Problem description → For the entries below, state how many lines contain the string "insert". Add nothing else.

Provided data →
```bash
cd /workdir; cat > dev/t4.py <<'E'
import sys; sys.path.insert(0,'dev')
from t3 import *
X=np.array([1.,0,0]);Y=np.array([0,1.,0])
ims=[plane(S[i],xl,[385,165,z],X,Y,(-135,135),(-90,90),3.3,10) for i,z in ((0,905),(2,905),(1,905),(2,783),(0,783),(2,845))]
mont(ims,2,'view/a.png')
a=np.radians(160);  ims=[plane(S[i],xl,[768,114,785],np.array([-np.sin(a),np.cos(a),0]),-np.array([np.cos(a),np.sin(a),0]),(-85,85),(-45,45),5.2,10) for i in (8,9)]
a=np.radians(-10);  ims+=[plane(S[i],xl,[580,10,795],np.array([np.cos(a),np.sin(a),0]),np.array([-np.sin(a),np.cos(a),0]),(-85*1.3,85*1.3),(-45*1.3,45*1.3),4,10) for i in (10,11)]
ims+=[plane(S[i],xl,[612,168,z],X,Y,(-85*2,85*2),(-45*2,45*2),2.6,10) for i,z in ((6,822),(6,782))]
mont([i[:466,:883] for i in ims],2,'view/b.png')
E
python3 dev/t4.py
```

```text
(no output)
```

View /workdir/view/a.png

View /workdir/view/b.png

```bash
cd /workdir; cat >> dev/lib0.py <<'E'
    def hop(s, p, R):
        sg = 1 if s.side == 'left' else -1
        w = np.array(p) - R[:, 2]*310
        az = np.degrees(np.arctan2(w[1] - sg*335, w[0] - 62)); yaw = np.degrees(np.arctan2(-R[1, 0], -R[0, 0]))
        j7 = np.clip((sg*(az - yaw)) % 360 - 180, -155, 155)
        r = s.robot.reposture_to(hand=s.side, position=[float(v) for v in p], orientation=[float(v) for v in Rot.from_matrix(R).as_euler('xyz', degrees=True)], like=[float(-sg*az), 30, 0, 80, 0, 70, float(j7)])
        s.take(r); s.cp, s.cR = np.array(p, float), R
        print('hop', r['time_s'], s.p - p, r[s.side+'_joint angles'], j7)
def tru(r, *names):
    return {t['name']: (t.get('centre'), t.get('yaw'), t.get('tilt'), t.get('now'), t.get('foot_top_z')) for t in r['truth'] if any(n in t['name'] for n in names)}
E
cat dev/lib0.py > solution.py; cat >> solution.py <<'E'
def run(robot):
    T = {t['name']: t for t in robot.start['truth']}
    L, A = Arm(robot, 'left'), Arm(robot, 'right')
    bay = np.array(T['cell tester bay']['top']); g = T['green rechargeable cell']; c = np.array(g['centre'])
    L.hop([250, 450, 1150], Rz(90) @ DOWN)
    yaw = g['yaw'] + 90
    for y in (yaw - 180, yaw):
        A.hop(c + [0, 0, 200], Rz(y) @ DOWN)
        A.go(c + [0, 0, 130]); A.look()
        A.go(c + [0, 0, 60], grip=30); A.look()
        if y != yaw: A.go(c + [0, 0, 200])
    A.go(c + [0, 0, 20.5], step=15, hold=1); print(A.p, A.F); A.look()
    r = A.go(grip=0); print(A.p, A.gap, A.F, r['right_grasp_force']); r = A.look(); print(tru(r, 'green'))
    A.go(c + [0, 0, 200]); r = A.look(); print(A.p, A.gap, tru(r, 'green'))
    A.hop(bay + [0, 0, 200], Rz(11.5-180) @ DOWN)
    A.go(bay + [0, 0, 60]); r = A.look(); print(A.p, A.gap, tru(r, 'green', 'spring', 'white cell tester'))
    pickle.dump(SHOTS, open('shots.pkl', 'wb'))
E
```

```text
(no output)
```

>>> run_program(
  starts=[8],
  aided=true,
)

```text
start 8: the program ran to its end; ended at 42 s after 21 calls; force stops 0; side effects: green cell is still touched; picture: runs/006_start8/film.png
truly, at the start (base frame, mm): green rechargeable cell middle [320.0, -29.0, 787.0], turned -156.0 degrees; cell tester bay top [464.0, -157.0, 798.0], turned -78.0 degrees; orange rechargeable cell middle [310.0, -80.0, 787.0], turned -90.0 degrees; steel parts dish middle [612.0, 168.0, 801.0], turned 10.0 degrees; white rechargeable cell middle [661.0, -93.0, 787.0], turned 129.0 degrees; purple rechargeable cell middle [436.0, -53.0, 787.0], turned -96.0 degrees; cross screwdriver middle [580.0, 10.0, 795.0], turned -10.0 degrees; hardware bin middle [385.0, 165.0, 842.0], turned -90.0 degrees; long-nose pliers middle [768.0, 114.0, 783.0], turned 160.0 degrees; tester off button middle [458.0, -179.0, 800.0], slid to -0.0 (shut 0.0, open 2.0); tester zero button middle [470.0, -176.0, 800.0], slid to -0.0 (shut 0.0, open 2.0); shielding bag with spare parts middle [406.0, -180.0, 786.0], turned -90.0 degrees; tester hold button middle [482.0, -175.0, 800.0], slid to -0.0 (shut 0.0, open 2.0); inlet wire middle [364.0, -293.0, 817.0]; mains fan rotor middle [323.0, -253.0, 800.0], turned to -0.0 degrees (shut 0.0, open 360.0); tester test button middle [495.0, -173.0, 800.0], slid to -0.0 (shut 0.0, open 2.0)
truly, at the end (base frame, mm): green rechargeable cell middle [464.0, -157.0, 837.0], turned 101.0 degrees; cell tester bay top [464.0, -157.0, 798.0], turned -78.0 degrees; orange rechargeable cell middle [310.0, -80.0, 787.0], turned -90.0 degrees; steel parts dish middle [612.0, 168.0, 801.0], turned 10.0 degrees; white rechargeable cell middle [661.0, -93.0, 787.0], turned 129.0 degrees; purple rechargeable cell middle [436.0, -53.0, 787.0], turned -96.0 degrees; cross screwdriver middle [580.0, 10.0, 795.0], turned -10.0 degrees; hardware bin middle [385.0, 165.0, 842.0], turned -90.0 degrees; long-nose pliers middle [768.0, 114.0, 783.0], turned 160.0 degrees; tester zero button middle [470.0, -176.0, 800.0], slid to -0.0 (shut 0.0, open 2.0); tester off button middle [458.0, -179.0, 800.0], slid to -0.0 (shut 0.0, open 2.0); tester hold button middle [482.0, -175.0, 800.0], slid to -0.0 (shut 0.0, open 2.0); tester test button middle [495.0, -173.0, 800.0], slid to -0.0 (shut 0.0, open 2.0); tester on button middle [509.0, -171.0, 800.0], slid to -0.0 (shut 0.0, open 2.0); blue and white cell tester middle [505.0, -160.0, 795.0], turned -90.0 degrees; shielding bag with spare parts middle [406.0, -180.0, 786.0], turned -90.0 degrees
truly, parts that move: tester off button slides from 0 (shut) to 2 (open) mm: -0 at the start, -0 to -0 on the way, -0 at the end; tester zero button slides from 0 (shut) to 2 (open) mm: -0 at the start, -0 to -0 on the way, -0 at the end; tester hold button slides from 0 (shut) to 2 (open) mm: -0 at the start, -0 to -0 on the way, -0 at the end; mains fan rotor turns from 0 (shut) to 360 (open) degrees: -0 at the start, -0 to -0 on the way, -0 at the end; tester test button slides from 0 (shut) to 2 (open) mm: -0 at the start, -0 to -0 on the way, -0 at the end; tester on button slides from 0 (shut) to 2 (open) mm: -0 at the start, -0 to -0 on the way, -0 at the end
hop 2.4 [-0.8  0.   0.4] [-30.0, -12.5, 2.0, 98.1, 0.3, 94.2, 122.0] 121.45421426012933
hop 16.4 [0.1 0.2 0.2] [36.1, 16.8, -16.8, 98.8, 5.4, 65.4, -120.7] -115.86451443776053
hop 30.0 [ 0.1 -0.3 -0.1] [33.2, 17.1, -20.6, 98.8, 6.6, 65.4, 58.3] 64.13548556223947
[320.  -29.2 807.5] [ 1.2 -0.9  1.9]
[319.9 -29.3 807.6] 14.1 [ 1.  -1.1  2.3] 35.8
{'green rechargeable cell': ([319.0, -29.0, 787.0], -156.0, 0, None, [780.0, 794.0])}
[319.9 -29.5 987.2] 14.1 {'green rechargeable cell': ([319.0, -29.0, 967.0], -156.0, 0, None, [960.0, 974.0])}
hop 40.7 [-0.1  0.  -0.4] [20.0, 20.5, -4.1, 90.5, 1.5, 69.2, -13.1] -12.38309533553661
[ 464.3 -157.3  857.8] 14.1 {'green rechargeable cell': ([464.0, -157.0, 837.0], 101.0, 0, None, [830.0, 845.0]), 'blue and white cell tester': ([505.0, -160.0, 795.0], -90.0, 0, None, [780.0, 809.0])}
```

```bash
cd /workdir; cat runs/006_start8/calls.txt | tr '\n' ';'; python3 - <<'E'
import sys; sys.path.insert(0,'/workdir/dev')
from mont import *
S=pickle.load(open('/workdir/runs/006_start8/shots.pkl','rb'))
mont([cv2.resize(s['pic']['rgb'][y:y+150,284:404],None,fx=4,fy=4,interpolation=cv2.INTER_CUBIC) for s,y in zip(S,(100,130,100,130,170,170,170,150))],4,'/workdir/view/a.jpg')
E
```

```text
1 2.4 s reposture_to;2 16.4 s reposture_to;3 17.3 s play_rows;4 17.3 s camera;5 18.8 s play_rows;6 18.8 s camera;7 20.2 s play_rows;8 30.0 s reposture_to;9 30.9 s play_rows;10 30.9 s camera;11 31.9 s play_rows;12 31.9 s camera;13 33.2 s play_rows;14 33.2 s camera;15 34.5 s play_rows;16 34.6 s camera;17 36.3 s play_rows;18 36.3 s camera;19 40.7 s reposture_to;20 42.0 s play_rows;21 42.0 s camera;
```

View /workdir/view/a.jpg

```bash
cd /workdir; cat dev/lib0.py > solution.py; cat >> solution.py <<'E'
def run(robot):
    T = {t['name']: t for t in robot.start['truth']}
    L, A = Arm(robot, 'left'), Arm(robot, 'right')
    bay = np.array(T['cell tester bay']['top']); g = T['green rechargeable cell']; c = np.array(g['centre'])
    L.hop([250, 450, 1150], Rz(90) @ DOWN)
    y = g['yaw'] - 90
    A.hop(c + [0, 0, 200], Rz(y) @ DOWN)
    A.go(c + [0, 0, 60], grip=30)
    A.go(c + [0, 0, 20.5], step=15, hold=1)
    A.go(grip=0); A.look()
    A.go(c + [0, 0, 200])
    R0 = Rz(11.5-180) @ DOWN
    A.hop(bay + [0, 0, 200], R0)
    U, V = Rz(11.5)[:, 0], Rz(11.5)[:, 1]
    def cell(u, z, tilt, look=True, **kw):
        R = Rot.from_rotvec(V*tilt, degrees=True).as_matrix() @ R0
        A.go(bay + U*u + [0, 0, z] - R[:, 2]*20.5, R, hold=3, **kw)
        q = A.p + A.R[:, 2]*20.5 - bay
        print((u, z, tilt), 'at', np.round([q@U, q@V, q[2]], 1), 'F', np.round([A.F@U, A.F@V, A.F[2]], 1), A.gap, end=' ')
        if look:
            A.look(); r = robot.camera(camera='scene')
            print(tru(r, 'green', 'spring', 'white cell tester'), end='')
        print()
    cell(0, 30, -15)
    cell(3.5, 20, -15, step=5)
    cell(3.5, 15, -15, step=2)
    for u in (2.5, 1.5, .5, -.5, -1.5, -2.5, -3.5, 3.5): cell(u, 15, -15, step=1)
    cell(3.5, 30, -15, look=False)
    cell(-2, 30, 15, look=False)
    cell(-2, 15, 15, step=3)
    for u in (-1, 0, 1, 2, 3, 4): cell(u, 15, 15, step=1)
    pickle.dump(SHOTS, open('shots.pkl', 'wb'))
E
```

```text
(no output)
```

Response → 2